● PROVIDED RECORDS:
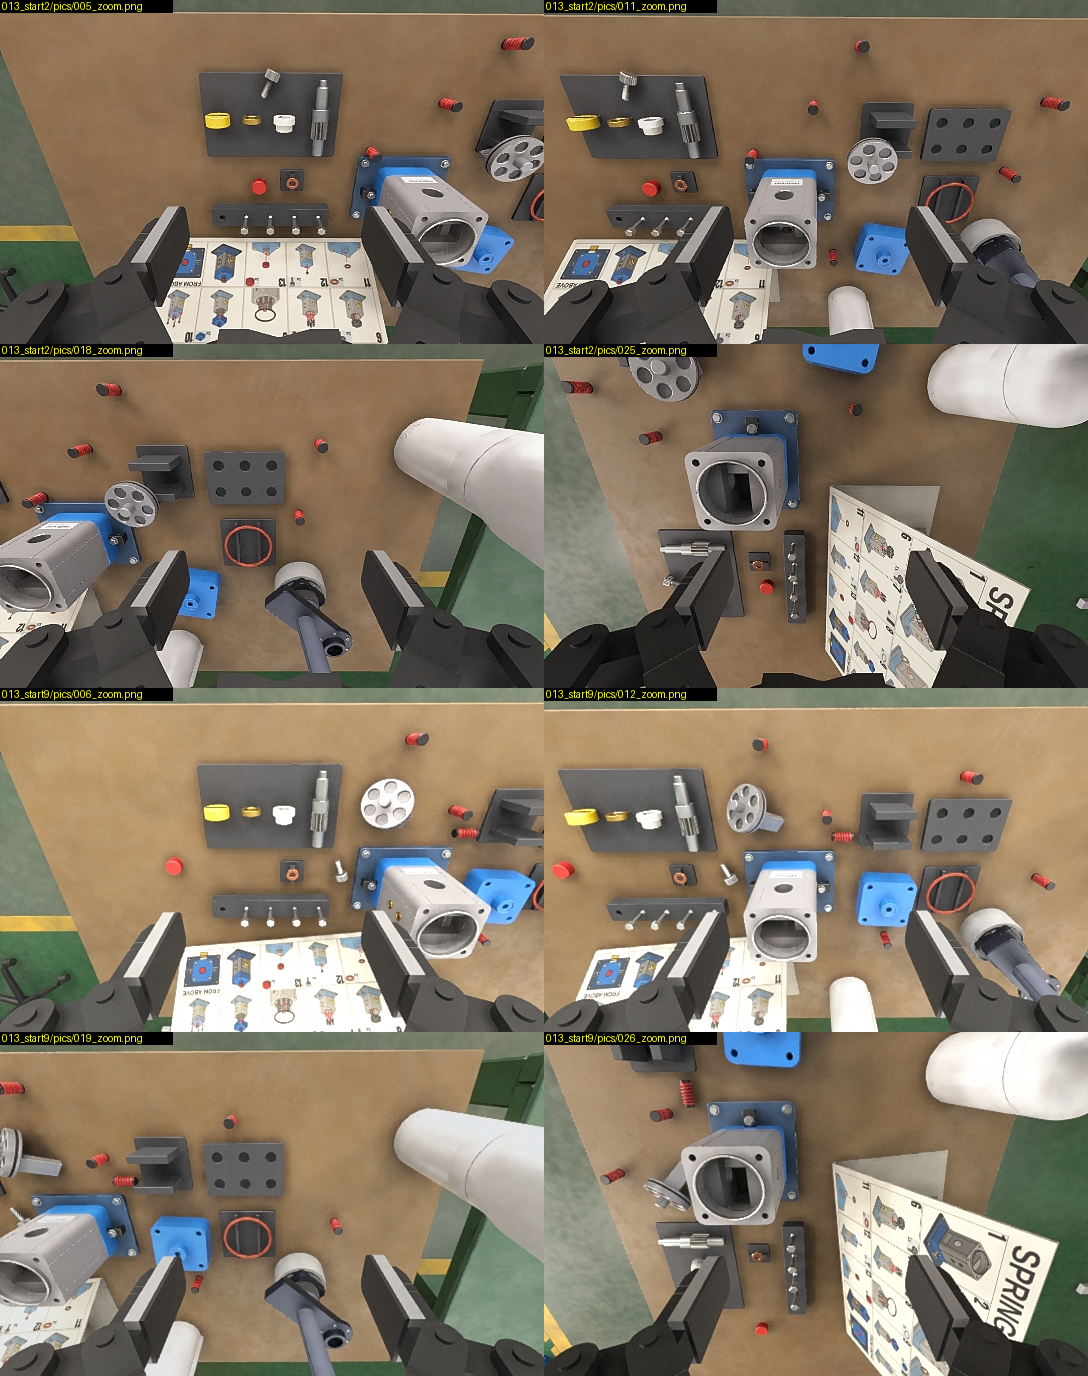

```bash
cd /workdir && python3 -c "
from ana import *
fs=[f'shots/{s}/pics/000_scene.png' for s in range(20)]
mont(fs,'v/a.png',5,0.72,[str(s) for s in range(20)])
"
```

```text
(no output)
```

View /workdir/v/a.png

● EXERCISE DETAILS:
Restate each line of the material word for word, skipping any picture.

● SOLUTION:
```bash
cd /workdir && python3 -c "
from ana import *
fs=[f'shots/{s}/pics/000_scene.png' for s in range(20)]
mont(fs,'v/a.png',5,0.72,[str(s) for s in range(20)])
"
```

```text
(no output)
```

View /workdir/v/a.png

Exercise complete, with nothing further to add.